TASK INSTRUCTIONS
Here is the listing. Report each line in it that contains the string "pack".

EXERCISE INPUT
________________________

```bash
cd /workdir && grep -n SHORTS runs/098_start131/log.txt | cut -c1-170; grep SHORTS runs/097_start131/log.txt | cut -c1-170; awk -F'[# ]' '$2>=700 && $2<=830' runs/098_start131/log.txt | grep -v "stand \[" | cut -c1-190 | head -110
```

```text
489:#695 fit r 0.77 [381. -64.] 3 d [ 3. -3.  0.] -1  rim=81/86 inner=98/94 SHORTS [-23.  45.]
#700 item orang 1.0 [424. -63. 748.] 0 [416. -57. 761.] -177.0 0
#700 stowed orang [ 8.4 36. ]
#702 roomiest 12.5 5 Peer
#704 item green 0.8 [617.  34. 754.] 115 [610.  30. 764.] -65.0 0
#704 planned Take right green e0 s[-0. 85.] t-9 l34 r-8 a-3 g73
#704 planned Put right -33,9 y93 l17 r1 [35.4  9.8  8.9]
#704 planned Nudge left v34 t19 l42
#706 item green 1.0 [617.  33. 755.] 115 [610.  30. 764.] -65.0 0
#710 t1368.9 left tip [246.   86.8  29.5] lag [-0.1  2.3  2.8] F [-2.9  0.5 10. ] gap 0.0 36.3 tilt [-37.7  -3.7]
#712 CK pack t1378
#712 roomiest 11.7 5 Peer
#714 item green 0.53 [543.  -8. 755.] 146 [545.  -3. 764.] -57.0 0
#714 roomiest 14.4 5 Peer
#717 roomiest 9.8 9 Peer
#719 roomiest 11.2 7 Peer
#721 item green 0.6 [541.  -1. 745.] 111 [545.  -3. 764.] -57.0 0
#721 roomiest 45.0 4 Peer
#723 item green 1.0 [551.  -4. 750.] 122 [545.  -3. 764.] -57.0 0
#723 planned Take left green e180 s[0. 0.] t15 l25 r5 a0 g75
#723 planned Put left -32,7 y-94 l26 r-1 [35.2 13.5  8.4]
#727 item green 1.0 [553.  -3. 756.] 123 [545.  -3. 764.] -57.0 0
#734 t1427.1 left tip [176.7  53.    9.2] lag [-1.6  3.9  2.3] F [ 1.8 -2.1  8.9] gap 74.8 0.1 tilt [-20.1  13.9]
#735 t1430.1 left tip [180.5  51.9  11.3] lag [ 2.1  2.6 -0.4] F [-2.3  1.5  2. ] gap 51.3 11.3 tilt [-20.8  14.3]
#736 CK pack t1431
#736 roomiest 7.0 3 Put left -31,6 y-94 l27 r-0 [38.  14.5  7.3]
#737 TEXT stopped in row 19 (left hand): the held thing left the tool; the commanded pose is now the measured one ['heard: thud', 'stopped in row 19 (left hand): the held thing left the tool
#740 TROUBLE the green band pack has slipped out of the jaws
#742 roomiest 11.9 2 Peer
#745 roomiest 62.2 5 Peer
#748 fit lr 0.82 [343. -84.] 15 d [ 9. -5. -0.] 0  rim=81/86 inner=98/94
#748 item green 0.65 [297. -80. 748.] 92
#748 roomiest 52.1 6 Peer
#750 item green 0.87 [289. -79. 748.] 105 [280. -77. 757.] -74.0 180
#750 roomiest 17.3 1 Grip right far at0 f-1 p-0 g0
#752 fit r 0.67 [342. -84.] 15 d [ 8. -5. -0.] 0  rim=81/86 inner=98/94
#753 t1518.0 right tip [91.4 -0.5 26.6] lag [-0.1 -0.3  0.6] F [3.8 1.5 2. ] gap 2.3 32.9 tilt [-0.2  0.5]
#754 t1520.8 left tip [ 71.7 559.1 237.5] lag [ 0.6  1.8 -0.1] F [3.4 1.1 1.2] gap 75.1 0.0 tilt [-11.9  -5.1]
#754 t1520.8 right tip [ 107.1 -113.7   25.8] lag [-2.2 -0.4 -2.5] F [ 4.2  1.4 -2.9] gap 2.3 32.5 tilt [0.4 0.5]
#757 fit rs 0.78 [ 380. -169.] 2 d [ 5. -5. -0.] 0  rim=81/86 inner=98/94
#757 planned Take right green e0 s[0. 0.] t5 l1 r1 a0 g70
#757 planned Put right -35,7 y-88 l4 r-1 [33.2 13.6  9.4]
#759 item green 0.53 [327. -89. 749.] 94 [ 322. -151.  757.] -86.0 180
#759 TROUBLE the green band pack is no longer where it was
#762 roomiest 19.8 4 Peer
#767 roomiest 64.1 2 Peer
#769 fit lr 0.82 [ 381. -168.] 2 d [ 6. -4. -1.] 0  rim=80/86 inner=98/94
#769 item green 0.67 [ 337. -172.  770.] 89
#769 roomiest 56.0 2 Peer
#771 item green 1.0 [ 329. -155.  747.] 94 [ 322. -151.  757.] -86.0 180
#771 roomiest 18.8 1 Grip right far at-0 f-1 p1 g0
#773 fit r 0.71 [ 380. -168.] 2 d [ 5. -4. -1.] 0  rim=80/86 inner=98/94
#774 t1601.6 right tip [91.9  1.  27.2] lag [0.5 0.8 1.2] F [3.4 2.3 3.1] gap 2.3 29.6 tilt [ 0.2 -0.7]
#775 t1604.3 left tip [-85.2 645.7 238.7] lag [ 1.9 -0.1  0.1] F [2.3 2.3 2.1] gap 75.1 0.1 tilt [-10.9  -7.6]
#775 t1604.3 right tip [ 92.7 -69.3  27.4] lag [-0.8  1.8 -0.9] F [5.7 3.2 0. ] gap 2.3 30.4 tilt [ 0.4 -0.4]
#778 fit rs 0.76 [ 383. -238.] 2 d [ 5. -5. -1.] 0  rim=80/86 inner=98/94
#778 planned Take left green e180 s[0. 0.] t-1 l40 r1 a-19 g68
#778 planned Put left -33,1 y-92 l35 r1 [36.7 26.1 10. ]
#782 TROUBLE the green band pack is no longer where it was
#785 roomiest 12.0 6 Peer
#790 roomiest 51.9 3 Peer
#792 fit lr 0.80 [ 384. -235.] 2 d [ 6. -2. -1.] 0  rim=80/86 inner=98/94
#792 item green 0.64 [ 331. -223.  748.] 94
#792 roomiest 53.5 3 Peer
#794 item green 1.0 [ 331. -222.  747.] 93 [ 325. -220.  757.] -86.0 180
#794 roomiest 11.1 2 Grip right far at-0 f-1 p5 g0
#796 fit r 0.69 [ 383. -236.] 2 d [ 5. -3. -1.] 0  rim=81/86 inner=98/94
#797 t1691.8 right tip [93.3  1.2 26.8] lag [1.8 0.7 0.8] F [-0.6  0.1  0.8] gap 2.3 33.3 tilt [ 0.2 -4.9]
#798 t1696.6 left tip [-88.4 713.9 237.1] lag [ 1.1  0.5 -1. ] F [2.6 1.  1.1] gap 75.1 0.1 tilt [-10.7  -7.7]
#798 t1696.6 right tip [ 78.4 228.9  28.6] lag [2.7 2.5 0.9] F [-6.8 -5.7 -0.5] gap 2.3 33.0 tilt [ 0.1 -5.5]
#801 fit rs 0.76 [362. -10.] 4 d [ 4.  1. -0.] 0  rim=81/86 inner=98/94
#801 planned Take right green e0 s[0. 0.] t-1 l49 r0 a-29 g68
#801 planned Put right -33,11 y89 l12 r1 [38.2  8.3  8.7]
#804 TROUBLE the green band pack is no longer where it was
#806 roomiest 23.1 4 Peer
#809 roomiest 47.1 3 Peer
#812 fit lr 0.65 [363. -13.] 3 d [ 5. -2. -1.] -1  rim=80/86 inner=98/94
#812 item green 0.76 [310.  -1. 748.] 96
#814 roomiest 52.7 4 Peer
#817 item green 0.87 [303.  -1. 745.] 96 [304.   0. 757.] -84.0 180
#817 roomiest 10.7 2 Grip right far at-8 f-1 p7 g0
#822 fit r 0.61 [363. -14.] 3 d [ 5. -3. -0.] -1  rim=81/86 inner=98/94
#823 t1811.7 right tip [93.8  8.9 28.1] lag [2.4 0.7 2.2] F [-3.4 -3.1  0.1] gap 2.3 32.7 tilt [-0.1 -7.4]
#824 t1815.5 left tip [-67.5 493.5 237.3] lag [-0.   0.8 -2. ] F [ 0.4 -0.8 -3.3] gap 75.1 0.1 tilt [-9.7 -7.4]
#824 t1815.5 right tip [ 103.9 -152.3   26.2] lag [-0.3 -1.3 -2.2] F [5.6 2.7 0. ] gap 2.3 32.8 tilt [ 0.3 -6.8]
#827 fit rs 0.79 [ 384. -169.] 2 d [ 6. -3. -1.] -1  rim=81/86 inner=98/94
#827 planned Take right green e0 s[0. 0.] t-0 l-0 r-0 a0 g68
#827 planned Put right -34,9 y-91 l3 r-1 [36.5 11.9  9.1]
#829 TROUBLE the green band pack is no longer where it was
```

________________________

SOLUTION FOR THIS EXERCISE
#712 CK pack t1378
#736 CK pack t1431
#740 TROUBLE the green band pack has slipped out of the jaws
#759 TROUBLE the green band pack is no longer where it was
#782 TROUBLE the green band pack is no longer where it was
#804 TROUBLE the green band pack is no longer where it was
#829 TROUBLE the green band pack is no longer where it was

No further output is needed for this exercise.